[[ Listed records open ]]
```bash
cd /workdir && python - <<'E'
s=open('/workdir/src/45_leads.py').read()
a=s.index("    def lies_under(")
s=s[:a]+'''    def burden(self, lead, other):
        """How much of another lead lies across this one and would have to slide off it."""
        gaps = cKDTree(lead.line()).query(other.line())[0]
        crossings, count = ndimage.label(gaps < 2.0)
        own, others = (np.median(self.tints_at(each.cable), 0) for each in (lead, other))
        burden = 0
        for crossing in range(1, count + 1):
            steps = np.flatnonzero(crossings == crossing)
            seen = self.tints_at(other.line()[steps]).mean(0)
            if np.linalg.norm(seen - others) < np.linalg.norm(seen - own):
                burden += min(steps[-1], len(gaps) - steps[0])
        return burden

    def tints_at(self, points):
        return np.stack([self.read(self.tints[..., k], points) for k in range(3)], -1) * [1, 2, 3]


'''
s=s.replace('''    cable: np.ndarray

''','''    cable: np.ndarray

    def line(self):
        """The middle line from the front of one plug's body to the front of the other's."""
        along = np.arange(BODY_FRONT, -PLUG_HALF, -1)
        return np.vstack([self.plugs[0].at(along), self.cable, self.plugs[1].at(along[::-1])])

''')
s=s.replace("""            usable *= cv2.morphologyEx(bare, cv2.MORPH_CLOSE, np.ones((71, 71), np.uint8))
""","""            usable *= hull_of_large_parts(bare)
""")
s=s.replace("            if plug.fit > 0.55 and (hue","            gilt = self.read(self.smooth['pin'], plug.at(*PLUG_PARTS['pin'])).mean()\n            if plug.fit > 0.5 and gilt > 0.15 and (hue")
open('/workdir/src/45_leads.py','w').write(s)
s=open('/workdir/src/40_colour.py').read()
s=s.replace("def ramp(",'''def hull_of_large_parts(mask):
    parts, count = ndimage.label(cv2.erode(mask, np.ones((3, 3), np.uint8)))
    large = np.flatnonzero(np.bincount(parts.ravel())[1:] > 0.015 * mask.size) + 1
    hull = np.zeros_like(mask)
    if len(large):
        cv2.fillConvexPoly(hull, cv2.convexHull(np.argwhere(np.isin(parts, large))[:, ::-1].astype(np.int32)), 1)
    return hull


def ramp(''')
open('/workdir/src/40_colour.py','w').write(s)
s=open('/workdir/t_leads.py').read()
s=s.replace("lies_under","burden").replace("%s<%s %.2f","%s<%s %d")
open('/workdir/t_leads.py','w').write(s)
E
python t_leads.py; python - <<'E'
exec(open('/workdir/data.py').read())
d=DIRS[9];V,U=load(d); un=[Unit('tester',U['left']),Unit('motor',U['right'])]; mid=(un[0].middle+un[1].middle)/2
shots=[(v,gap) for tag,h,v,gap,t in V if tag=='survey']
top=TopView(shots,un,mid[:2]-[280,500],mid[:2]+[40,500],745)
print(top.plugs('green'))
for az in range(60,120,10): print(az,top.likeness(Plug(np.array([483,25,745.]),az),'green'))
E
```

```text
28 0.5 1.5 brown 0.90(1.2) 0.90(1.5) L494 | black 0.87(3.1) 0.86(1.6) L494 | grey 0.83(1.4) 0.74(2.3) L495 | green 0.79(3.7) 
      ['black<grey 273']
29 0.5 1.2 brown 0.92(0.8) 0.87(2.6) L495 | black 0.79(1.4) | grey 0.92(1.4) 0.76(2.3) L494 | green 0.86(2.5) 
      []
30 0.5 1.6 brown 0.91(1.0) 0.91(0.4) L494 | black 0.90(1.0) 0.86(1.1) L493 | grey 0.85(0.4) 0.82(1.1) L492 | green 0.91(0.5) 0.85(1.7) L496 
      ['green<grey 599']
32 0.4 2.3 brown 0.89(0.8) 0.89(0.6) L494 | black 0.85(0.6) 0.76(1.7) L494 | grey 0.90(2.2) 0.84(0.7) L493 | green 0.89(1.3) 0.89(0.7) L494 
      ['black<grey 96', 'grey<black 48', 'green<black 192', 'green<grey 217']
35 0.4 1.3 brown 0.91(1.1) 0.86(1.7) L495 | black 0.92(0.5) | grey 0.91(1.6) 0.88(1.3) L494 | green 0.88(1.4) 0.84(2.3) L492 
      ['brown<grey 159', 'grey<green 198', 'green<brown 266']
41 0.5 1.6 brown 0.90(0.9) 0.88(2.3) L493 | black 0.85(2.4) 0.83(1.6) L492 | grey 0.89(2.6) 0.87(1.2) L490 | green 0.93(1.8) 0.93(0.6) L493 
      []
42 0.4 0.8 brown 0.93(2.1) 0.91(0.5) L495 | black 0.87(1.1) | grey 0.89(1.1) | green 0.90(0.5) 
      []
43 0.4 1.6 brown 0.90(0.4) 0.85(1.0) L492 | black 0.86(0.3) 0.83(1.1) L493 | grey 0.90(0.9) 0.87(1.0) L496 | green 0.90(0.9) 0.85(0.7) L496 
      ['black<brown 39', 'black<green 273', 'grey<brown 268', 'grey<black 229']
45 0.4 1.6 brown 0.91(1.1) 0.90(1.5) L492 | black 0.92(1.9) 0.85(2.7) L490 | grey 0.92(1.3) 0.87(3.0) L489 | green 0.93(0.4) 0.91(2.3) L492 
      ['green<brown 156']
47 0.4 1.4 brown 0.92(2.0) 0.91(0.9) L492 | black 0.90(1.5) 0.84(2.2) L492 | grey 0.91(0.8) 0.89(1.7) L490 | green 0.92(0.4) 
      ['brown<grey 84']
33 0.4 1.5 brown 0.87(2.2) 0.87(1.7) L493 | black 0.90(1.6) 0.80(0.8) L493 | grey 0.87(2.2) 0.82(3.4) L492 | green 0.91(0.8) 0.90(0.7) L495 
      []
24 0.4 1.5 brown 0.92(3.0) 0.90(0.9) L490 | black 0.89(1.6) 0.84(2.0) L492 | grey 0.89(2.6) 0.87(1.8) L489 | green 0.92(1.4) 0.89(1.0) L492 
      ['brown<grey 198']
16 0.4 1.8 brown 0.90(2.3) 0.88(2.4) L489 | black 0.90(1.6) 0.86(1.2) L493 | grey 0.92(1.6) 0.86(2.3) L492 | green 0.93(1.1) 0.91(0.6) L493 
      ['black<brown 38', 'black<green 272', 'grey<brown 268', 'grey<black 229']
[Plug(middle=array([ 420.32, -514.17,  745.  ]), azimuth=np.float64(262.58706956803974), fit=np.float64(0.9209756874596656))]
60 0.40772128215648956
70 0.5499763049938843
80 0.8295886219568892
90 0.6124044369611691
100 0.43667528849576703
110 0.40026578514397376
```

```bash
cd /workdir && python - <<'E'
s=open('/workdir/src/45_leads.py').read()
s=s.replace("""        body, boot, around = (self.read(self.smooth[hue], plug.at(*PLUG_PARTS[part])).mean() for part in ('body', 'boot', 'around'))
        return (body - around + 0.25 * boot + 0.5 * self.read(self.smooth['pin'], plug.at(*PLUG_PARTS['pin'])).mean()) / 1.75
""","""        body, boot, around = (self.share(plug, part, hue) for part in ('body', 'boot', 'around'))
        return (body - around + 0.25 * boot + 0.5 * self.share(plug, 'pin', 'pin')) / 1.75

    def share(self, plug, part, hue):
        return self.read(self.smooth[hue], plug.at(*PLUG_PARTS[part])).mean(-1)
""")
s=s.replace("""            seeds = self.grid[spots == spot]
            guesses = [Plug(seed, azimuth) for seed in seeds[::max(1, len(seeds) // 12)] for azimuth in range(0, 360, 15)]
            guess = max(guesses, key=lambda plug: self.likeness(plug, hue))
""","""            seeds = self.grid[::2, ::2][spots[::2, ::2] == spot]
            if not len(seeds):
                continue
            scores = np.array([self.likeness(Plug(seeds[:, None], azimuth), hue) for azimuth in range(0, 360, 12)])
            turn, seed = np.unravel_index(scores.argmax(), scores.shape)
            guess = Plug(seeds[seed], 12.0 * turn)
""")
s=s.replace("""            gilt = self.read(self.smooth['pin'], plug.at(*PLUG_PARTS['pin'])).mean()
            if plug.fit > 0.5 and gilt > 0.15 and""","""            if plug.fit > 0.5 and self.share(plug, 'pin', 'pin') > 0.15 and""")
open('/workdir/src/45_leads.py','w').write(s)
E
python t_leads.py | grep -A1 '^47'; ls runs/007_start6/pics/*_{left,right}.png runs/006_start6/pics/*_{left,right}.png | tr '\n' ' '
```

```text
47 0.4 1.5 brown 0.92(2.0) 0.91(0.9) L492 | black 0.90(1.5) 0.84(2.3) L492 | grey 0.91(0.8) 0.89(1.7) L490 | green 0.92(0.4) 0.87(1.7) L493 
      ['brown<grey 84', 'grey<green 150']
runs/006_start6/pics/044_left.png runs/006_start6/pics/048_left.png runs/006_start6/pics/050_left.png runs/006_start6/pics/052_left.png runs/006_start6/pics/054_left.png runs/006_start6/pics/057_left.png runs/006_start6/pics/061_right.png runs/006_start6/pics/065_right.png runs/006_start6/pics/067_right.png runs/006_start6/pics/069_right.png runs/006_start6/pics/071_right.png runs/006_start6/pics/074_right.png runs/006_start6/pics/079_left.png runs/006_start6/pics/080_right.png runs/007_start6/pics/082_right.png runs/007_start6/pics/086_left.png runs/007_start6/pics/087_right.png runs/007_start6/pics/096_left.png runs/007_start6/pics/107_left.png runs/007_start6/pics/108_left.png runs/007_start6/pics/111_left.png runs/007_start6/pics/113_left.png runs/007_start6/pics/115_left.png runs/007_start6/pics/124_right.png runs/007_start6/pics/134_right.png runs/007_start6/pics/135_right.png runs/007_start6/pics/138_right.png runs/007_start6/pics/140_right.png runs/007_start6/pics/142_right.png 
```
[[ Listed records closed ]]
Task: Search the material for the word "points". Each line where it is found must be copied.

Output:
    def tints_at(self, points):
        return np.stack([self.read(self.tints[..., k], points) for k in range(3)], -1) * [1, 2, 3]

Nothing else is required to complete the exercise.